Single-cell sequencing reveals the landscape of the tumor microenvironment in malignant fibrous histiocytoma

Abstract Background: Malignant fibrous histiocytoma (MFH) is an invasive pleomorphic soft tissue sarcoma with a high degree of malignancy and poor prognoses, and is prone to recurrence and metastasis. The pathophysiology remains elusive and its therapeutic options are limited. The 5-year recurrence rate of patients is 36% to 61%. Progress in single-cell RNA sequencing (scRNA-seq) provides an opportunity to dissect the pathophysiology of human diseases at unprecedented resolution, particularly in the diseases lacking animal models, such as MFH.Methods: We performed scRNA-seq on tumor tissues and adjacent muscle tissues from a patient with MFH. We identified Cell types and the corresponding marker genes by single-cell RNA sequencing.

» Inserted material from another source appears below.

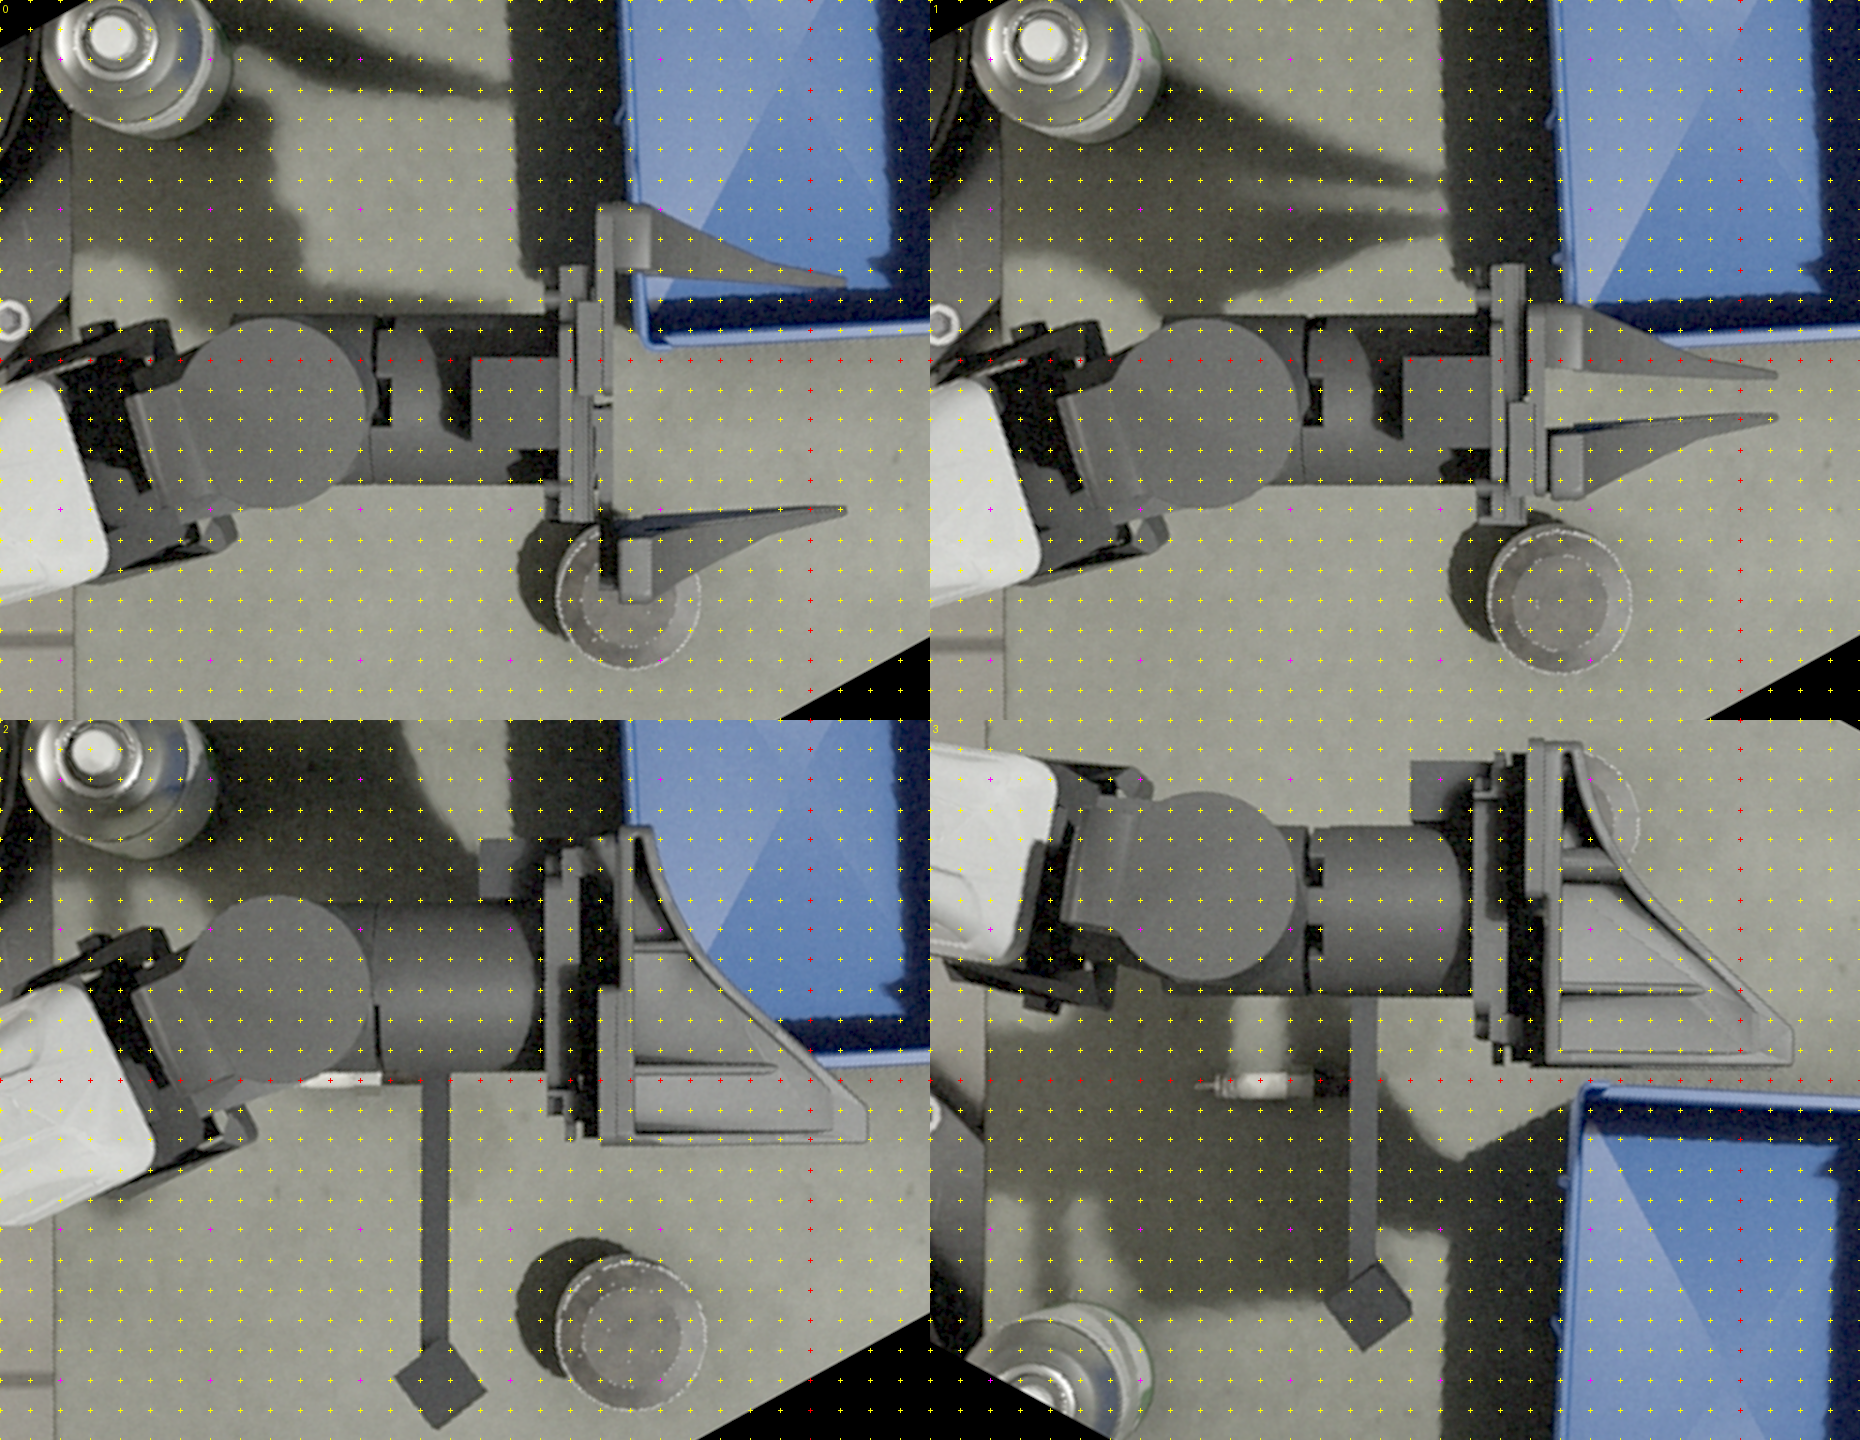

Malignant cells of fibroblasts were evaluated by CopyKAT analysis and differentially expressed genes of sequencing.Results: We identified PDCD1, CTLA4 and TIGIT as potential targets. We further showed that C2_Exhausted CD4+ Treg and C1_Exhausted CD8+ T cell highly expressed PDCD1, CTLA4 and TIGIT. Intervention via PD-1 immune checkpoint inhibitor (tirelizumab) enabled disease control and reduced tumor immunosuppression. Conclusion: Thus, scRNA-seq analyses guide a successful therapeutic intervention in the MFH patient, improve our understanding of complex human diseases and provide an alternative approach to personalized medicine.